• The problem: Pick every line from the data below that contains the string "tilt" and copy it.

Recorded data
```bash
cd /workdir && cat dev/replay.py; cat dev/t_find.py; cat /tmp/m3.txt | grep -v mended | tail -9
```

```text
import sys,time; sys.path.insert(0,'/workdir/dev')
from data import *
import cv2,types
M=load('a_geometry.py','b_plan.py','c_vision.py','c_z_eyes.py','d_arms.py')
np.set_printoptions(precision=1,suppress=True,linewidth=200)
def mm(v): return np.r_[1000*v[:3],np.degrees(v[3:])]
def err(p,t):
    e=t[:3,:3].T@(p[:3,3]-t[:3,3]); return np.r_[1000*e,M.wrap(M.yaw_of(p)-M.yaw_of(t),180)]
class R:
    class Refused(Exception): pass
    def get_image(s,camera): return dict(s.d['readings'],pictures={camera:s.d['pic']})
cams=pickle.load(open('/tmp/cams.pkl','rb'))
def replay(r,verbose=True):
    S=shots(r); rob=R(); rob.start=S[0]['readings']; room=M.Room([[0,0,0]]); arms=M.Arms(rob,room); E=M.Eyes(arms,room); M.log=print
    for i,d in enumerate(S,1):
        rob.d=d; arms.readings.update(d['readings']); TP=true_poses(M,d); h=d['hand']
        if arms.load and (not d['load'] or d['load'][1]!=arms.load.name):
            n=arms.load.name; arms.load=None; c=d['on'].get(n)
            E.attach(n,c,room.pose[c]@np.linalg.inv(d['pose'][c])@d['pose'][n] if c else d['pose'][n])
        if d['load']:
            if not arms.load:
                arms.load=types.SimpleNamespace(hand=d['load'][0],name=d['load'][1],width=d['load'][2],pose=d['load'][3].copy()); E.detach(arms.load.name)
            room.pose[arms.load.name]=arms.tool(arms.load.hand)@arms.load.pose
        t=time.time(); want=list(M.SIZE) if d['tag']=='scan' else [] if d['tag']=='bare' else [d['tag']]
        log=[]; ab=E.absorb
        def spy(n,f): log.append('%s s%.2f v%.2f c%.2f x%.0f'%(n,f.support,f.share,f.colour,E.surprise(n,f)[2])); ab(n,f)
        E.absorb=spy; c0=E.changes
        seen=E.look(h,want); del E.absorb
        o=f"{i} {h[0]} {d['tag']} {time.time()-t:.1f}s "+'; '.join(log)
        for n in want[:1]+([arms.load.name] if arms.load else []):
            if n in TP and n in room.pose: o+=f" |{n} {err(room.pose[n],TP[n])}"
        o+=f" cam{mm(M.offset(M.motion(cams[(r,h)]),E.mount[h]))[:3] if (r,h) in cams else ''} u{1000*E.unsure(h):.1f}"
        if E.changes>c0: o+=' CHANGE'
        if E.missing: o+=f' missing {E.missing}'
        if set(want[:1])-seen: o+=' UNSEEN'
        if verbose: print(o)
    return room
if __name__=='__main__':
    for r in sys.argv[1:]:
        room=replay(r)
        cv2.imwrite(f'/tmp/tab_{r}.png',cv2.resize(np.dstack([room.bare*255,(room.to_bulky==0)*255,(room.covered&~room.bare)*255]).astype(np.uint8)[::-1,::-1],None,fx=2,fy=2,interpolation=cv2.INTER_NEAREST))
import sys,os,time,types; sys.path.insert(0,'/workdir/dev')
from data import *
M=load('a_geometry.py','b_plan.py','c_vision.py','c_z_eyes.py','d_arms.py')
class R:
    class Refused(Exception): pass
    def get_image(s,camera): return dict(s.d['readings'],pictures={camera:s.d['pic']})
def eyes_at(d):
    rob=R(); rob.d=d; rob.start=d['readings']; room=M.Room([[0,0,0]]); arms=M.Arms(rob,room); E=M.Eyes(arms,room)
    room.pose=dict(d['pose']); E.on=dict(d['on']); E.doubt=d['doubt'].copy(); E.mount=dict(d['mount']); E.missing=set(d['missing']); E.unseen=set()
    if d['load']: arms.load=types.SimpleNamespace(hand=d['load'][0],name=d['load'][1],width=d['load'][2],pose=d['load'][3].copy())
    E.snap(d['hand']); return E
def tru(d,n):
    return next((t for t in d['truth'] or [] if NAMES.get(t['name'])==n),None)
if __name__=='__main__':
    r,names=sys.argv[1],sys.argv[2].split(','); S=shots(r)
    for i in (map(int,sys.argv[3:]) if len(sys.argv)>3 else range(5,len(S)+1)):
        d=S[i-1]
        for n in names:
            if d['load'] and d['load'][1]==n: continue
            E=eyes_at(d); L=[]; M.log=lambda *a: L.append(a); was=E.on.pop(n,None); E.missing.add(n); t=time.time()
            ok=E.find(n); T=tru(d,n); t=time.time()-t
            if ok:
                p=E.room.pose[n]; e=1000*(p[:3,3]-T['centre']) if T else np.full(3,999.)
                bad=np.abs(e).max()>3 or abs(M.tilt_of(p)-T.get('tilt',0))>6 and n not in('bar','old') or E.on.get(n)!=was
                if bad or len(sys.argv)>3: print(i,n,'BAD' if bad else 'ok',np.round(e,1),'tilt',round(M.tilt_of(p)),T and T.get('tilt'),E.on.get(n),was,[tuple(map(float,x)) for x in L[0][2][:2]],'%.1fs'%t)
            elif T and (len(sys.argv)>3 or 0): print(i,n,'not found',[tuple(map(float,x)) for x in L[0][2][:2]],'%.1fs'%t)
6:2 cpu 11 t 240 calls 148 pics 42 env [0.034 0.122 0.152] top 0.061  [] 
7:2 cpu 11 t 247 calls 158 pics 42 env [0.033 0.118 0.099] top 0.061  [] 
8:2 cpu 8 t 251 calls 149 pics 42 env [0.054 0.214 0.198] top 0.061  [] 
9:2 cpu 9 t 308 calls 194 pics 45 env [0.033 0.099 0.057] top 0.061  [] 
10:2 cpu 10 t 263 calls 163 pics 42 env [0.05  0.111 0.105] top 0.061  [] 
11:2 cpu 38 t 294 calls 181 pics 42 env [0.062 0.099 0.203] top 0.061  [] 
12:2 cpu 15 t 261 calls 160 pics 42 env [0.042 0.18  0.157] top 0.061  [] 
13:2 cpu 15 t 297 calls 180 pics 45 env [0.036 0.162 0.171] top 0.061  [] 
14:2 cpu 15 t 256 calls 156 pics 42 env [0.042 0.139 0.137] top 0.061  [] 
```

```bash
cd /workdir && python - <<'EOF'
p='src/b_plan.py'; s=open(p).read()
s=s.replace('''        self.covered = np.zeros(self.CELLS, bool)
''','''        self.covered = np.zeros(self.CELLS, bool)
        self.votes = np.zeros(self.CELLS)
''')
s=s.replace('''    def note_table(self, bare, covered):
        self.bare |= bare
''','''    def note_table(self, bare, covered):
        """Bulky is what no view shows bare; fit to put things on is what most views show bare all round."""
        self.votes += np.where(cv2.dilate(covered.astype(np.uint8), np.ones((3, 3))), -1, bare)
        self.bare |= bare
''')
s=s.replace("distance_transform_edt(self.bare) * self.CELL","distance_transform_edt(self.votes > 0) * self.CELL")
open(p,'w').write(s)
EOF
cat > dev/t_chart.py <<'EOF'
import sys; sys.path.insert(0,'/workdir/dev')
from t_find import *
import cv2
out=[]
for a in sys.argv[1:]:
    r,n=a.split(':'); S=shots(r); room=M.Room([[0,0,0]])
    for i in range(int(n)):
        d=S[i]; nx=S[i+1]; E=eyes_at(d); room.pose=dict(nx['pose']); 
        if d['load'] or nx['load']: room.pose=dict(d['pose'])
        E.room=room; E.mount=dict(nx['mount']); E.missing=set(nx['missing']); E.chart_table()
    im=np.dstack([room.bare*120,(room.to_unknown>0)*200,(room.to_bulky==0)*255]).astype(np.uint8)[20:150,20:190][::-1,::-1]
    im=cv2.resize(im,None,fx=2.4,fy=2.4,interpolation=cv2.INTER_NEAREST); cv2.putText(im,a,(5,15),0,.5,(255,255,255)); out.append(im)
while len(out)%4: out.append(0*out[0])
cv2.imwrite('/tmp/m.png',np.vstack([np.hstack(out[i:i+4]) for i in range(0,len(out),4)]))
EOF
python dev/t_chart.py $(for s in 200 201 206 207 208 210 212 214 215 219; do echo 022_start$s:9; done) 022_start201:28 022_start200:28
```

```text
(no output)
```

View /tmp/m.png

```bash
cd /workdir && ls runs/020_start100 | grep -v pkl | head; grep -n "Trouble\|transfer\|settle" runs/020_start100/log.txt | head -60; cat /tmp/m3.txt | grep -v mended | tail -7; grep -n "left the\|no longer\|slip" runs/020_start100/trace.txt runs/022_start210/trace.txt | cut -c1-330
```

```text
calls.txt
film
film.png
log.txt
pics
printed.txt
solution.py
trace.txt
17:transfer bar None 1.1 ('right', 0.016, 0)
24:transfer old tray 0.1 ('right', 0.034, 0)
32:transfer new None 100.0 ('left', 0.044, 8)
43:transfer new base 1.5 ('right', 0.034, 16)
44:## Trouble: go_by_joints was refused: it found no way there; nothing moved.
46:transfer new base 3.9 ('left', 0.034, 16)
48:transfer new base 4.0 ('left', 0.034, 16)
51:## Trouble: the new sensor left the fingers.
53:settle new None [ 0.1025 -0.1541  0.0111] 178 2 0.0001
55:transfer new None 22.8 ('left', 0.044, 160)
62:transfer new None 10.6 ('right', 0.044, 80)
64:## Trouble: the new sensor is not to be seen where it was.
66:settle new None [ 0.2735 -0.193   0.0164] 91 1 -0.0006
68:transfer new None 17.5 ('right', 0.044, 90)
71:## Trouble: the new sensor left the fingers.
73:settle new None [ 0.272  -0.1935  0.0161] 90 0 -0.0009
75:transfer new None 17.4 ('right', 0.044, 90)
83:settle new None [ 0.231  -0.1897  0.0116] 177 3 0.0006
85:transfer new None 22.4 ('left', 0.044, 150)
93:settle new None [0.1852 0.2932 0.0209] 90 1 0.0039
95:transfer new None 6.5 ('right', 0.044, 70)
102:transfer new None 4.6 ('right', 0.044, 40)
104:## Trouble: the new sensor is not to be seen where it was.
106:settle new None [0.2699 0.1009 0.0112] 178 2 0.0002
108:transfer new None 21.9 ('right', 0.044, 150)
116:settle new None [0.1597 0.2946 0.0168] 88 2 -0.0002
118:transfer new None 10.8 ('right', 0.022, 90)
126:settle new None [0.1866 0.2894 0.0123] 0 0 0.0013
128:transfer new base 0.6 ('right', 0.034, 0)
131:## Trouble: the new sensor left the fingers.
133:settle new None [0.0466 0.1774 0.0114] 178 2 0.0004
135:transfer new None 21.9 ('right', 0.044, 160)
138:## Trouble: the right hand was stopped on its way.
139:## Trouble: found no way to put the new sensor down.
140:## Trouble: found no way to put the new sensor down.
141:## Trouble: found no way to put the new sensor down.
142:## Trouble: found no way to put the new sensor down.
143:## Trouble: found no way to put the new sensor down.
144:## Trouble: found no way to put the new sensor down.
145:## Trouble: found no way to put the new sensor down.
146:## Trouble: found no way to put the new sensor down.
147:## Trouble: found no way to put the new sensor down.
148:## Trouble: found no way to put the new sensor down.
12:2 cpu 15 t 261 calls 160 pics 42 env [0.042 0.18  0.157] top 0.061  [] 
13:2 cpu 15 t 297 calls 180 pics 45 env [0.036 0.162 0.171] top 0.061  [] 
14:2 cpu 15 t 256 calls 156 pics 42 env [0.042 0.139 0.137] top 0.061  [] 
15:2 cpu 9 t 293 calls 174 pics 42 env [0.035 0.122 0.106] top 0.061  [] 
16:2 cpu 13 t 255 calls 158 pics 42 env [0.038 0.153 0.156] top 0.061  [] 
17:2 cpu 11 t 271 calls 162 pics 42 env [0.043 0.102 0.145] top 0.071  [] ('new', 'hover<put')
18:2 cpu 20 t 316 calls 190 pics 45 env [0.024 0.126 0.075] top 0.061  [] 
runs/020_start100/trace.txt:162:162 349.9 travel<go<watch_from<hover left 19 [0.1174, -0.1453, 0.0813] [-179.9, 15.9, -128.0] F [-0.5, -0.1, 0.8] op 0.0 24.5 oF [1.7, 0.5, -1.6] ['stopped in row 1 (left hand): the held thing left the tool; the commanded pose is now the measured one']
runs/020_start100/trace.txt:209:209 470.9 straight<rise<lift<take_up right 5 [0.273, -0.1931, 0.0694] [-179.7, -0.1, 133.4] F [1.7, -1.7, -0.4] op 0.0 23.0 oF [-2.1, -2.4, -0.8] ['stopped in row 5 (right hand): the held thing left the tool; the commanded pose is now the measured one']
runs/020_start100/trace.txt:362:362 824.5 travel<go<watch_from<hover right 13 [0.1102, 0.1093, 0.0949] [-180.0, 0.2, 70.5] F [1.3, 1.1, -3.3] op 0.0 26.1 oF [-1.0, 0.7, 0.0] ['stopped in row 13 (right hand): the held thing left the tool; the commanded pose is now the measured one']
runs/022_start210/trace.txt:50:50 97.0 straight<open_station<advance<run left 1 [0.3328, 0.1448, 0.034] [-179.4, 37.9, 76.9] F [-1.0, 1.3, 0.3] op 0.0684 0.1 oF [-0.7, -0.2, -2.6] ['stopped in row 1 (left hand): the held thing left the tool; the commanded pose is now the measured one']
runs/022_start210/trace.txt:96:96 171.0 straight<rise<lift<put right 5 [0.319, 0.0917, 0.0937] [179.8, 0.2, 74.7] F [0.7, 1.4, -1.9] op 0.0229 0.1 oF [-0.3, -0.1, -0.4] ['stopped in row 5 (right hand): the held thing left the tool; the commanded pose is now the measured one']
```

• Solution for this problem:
                bad=np.abs(e).max()>3 or abs(M.tilt_of(p)-T.get('tilt',0))>6 and n not in('bar','old') or E.on.get(n)!=was
                if bad or len(sys.argv)>3: print(i,n,'BAD' if bad else 'ok',np.round(e,1),'tilt',round(M.tilt_of(p)),T and T.get('tilt'),E.on.get(n),was,[tuple(map(float,x)) for x in L[0][2][:2]],'%.1fs'%t)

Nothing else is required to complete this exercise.